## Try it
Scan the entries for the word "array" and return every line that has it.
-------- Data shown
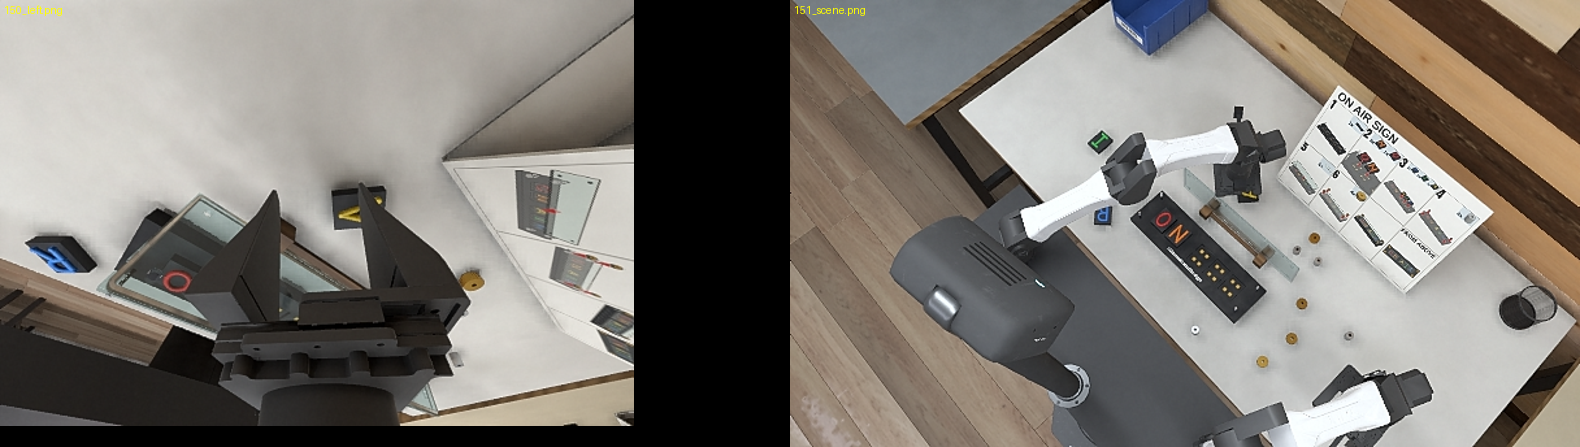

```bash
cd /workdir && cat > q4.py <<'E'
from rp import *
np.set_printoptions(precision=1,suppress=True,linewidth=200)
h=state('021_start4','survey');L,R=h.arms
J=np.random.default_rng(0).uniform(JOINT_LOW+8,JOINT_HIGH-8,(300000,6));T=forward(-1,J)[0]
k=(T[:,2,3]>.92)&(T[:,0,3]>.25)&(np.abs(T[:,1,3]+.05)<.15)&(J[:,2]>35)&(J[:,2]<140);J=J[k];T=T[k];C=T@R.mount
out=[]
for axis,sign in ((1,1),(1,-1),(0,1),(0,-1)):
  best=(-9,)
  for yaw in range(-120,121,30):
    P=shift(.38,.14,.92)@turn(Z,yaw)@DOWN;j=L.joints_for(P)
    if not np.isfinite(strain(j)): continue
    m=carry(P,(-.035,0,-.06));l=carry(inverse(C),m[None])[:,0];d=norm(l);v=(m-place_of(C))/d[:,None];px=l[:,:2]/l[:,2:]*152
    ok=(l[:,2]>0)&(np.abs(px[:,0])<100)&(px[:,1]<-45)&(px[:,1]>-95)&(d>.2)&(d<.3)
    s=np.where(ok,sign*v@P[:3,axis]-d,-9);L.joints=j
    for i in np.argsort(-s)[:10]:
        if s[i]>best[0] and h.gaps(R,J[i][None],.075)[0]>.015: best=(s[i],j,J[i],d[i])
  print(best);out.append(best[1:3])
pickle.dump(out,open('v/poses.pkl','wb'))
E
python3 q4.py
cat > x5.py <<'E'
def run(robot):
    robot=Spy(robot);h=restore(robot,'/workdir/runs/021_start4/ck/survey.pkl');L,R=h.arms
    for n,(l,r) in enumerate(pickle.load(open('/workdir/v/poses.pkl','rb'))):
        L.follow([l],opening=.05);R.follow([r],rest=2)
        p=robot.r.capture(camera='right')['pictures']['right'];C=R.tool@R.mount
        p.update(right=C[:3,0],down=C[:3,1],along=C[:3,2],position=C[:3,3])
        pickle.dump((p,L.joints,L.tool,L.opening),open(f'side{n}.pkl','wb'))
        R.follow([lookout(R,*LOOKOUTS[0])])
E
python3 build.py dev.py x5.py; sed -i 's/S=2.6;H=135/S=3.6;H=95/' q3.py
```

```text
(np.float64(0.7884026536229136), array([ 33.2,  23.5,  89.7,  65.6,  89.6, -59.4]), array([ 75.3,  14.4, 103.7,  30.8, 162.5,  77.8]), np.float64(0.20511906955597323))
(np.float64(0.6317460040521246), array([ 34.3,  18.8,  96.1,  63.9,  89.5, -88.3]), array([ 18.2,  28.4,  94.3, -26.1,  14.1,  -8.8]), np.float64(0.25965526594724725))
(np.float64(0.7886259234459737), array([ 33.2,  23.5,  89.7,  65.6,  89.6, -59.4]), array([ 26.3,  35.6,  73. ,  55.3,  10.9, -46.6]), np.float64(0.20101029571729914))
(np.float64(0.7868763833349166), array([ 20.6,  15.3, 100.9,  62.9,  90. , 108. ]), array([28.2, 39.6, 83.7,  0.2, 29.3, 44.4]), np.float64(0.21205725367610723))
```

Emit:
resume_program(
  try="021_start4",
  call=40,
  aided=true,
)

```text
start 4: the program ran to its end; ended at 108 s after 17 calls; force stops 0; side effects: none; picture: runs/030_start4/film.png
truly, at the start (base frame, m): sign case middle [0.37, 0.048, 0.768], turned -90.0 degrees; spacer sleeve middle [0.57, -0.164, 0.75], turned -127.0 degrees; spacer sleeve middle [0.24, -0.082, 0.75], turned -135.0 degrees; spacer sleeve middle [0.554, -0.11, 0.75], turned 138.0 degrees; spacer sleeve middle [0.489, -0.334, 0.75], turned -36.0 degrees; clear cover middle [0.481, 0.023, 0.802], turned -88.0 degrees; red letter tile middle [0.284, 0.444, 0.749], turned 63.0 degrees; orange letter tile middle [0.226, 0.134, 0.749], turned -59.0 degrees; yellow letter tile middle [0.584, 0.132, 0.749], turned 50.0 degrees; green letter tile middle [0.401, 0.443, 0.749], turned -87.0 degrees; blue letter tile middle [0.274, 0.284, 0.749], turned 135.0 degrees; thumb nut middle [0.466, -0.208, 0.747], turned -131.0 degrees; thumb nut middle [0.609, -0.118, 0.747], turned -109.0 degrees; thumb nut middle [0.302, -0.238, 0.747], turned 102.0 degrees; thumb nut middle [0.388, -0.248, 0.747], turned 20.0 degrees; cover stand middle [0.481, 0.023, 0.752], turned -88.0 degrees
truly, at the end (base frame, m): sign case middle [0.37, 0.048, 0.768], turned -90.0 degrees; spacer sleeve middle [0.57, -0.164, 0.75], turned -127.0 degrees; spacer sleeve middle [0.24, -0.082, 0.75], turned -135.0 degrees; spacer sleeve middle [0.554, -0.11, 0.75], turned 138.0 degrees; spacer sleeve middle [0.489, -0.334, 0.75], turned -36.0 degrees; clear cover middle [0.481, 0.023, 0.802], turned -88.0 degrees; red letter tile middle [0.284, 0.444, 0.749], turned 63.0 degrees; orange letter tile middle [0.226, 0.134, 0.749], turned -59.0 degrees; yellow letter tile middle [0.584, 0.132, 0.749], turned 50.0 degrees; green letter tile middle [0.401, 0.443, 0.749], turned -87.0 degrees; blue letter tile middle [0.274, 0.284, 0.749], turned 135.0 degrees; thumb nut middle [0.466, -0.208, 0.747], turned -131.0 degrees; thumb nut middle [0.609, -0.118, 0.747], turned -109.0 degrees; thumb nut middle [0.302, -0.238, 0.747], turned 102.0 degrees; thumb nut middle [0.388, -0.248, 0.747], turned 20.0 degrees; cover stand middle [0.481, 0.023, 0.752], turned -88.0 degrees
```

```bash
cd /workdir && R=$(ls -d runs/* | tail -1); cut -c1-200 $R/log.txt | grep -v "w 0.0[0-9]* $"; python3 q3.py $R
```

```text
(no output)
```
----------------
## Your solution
(np.float64(0.7884026536229136), array([ 33.2,  23.5,  89.7,  65.6,  89.6, -59.4]), array([ 75.3,  14.4, 103.7,  30.8, 162.5,  77.8]), np.float64(0.20511906955597323))
(np.float64(0.6317460040521246), array([ 34.3,  18.8,  96.1,  63.9,  89.5, -88.3]), array([ 18.2,  28.4,  94.3, -26.1,  14.1,  -8.8]), np.float64(0.25965526594724725))
(np.float64(0.7886259234459737), array([ 33.2,  23.5,  89.7,  65.6,  89.6, -59.4]), array([ 26.3,  35.6,  73. ,  55.3,  10.9, -46.6]), np.float64(0.20101029571729914))
(np.float64(0.7868763833349166), array([ 20.6,  15.3, 100.9,  62.9,  90. , 108. ]), array([28.2, 39.6, 83.7,  0.2, 29.3, 44.4]), np.float64(0.21205725367610723))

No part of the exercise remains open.